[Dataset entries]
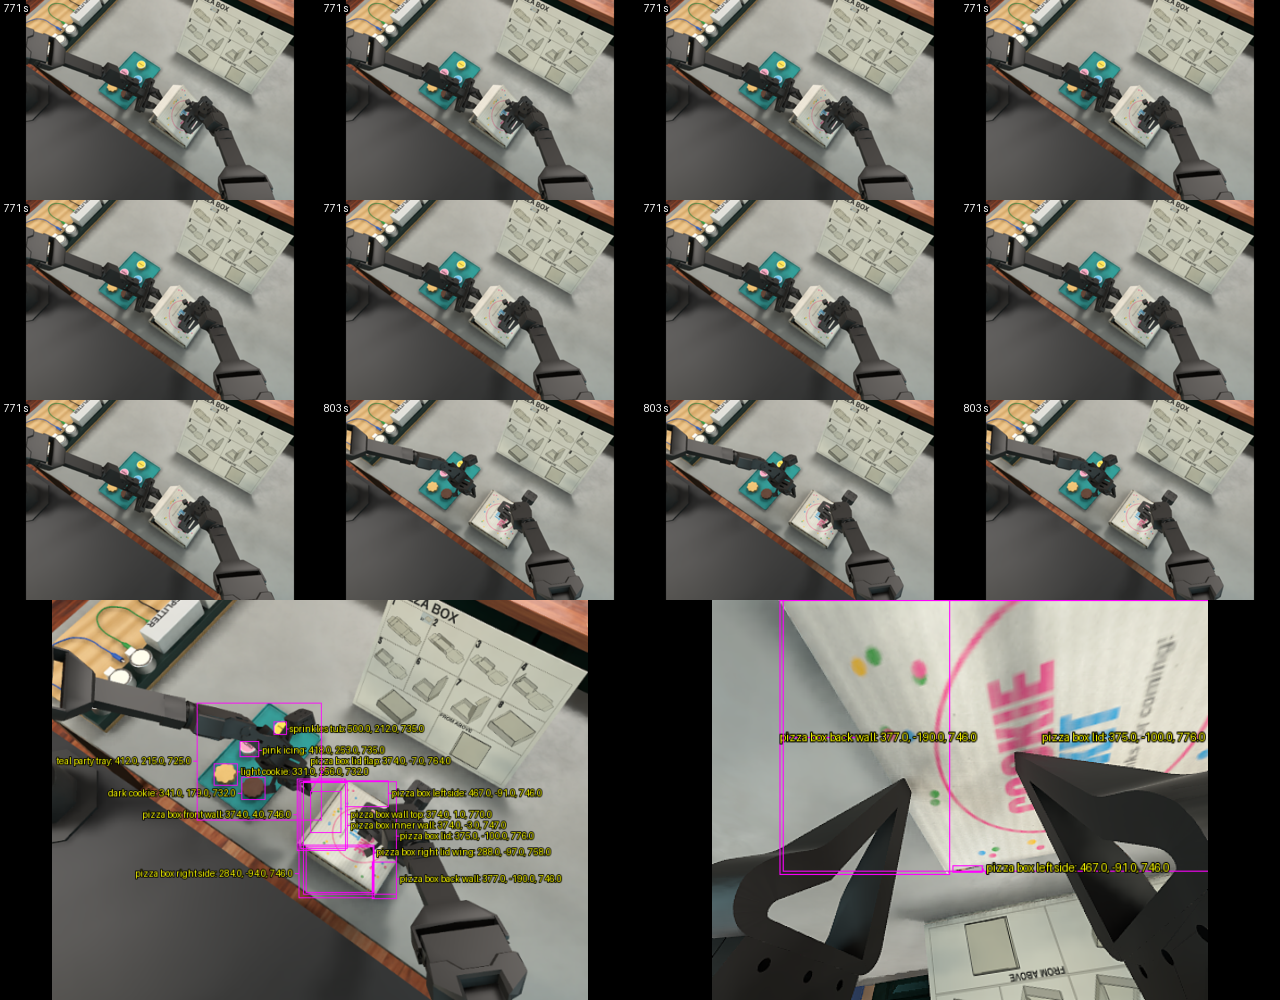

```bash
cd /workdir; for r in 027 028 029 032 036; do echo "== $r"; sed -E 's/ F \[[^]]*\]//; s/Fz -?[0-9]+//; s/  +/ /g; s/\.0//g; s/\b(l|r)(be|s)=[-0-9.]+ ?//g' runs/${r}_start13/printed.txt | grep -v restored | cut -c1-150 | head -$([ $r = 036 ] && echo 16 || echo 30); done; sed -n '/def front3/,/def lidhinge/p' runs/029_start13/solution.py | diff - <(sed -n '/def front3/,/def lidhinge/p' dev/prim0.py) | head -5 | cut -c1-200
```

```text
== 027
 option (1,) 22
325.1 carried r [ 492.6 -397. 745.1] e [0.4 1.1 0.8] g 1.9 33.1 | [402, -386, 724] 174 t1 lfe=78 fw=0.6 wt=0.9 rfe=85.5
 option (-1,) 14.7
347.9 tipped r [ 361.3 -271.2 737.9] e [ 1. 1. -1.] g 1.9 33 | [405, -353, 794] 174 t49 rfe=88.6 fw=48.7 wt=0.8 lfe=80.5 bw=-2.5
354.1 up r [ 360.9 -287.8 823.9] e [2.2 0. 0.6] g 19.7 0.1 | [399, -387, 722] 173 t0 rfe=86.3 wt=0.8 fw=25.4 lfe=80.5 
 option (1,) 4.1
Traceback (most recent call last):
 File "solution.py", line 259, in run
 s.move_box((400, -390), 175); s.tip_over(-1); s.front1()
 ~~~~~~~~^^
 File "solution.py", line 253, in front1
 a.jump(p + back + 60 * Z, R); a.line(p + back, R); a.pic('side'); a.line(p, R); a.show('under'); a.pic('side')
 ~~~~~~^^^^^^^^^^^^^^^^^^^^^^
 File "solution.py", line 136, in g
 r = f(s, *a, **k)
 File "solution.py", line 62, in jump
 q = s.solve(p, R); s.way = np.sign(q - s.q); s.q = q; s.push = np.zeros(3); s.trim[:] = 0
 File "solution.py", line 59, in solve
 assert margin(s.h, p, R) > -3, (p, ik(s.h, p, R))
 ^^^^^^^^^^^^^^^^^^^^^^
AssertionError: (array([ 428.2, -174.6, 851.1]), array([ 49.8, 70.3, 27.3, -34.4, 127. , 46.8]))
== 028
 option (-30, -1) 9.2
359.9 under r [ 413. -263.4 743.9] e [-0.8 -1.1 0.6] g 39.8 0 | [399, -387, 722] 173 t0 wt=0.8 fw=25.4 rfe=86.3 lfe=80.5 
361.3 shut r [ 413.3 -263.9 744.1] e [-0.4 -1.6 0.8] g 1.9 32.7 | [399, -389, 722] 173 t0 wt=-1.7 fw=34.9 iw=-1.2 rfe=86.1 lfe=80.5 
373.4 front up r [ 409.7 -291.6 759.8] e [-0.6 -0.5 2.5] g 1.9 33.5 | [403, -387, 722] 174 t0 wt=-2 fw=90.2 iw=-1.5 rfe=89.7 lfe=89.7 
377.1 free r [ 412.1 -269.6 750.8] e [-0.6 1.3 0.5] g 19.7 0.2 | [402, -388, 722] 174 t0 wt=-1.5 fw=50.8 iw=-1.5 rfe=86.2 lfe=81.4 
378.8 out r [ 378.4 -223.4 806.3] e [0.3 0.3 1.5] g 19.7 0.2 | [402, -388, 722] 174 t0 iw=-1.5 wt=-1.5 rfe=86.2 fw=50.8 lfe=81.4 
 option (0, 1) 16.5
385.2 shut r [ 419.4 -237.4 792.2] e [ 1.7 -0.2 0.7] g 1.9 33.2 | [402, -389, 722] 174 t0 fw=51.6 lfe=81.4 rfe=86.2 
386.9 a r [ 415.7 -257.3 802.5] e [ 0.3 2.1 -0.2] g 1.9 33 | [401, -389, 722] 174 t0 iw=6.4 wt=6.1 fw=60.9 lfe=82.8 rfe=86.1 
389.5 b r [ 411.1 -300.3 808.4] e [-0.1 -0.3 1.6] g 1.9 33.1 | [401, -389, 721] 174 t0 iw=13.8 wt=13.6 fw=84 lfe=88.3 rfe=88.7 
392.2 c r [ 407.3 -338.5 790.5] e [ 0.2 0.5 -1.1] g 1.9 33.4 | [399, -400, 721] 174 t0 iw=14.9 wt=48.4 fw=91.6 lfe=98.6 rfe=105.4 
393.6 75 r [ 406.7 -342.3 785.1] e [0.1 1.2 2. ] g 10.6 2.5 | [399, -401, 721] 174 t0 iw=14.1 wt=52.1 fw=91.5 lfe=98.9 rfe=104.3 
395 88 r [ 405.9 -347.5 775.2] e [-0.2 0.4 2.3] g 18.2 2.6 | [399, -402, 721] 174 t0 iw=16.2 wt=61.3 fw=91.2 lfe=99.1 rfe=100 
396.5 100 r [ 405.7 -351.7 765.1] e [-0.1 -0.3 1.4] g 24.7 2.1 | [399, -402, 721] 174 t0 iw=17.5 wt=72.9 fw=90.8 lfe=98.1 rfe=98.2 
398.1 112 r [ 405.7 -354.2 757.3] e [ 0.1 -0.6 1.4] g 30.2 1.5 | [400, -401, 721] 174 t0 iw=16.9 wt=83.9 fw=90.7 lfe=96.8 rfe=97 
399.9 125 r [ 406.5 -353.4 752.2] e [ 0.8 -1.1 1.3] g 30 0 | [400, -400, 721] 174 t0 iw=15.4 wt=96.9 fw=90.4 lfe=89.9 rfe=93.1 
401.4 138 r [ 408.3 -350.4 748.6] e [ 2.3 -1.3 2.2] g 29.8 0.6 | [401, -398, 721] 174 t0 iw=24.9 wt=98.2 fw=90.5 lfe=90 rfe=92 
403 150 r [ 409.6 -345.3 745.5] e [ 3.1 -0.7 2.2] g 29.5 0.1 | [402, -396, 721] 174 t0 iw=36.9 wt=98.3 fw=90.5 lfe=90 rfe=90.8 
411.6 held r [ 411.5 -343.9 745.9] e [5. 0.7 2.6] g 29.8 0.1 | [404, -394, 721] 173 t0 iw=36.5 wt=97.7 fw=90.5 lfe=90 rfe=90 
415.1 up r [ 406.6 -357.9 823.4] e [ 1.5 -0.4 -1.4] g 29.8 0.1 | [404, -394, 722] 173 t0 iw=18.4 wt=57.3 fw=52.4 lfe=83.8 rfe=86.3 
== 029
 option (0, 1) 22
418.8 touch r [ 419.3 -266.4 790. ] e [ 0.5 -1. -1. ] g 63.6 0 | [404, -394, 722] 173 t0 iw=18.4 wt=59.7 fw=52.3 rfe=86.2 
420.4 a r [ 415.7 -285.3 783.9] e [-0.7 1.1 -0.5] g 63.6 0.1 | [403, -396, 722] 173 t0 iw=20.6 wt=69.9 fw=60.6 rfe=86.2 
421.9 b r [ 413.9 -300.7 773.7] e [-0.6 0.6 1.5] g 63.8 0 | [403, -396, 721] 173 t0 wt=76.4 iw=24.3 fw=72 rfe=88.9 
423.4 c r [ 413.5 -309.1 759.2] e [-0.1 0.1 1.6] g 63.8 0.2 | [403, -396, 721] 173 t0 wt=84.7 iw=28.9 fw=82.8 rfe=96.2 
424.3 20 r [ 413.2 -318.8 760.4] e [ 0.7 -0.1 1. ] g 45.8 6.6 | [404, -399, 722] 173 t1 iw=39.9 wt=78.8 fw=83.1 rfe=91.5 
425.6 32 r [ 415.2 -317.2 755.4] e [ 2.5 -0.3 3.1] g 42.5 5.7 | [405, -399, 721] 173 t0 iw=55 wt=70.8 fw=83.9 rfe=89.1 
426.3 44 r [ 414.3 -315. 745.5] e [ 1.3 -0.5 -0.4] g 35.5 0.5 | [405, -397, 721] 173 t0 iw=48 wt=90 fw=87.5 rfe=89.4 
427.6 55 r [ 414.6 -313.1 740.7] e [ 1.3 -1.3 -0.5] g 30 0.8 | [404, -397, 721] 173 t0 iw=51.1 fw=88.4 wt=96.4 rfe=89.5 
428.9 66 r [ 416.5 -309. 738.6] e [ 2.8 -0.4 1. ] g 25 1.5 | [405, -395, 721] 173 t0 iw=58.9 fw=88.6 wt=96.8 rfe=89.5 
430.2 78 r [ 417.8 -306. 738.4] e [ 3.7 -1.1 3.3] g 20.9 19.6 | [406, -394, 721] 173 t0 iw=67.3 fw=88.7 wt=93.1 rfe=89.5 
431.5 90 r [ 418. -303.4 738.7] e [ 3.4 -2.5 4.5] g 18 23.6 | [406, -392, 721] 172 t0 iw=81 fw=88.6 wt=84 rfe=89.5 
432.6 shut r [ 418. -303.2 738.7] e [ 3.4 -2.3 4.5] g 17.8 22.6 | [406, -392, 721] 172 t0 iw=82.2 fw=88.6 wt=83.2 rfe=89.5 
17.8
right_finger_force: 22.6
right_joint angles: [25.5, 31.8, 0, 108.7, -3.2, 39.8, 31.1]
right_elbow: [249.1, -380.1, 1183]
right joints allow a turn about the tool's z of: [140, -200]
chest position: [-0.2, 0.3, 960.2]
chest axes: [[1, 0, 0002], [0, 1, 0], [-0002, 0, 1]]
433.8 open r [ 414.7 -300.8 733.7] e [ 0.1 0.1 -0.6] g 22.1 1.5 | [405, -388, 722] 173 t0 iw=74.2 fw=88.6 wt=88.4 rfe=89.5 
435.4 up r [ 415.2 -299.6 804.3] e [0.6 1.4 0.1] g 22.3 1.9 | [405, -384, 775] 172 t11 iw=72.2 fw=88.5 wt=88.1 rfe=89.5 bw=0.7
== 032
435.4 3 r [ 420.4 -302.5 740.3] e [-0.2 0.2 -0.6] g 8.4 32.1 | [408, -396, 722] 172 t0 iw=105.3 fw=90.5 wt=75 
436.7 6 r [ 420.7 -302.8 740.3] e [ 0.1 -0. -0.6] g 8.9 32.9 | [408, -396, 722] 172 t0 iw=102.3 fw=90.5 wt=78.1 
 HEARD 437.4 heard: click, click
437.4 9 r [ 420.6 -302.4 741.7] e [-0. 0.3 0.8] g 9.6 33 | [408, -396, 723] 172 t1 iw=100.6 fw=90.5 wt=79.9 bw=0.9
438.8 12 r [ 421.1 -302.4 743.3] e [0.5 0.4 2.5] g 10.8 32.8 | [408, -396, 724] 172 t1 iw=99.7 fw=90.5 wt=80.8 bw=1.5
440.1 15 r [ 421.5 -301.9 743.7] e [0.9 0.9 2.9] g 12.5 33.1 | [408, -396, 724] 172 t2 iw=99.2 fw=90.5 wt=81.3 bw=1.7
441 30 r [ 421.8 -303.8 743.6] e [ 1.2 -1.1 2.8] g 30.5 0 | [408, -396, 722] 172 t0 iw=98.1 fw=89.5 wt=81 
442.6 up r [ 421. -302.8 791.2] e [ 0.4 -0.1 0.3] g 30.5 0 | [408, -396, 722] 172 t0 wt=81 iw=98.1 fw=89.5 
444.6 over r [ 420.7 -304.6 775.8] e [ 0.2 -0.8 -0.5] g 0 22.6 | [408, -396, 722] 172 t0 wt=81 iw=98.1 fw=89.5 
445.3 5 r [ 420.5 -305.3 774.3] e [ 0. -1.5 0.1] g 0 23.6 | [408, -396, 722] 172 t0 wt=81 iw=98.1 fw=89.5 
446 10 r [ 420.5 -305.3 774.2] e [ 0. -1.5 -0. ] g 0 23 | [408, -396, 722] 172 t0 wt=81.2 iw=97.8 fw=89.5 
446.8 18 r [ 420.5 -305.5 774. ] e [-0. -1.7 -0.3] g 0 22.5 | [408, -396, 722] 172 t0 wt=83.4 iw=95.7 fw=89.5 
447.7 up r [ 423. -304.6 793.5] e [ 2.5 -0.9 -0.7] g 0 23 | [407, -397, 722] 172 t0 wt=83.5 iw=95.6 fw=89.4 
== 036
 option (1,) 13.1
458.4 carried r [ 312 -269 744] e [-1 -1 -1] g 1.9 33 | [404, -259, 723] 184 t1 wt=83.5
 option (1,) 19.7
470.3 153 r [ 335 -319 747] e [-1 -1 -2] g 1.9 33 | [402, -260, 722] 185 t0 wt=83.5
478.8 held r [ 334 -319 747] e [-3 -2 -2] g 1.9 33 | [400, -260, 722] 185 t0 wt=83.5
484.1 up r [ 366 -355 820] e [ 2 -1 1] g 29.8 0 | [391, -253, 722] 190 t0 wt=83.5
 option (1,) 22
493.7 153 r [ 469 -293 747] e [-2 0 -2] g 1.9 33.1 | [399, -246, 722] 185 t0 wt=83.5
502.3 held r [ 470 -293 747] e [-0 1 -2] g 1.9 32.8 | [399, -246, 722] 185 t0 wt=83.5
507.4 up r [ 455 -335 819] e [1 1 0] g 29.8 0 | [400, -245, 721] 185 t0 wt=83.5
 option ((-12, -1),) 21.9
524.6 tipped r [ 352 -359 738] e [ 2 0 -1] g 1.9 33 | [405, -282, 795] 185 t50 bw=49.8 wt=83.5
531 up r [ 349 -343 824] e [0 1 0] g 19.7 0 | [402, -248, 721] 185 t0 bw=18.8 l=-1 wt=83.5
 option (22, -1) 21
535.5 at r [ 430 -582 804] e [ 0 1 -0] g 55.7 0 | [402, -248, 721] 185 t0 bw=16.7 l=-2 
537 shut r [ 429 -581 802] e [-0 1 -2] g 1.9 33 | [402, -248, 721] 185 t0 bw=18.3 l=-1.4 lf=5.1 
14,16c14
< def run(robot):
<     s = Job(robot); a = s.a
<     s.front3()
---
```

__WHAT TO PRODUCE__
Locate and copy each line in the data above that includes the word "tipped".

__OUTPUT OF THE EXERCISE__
347.9 tipped r [ 361.3 -271.2 737.9] e [ 1. 1. -1.] g 1.9 33 | [405, -353, 794] 174 t49 rfe=88.6 fw=48.7 wt=0.8 lfe=80.5 bw=-2.5
524.6 tipped r [ 352 -359 738] e [ 2 0 -1] g 1.9 33 | [405, -282, 795] 185 t50 bw=49.8 wt=83.5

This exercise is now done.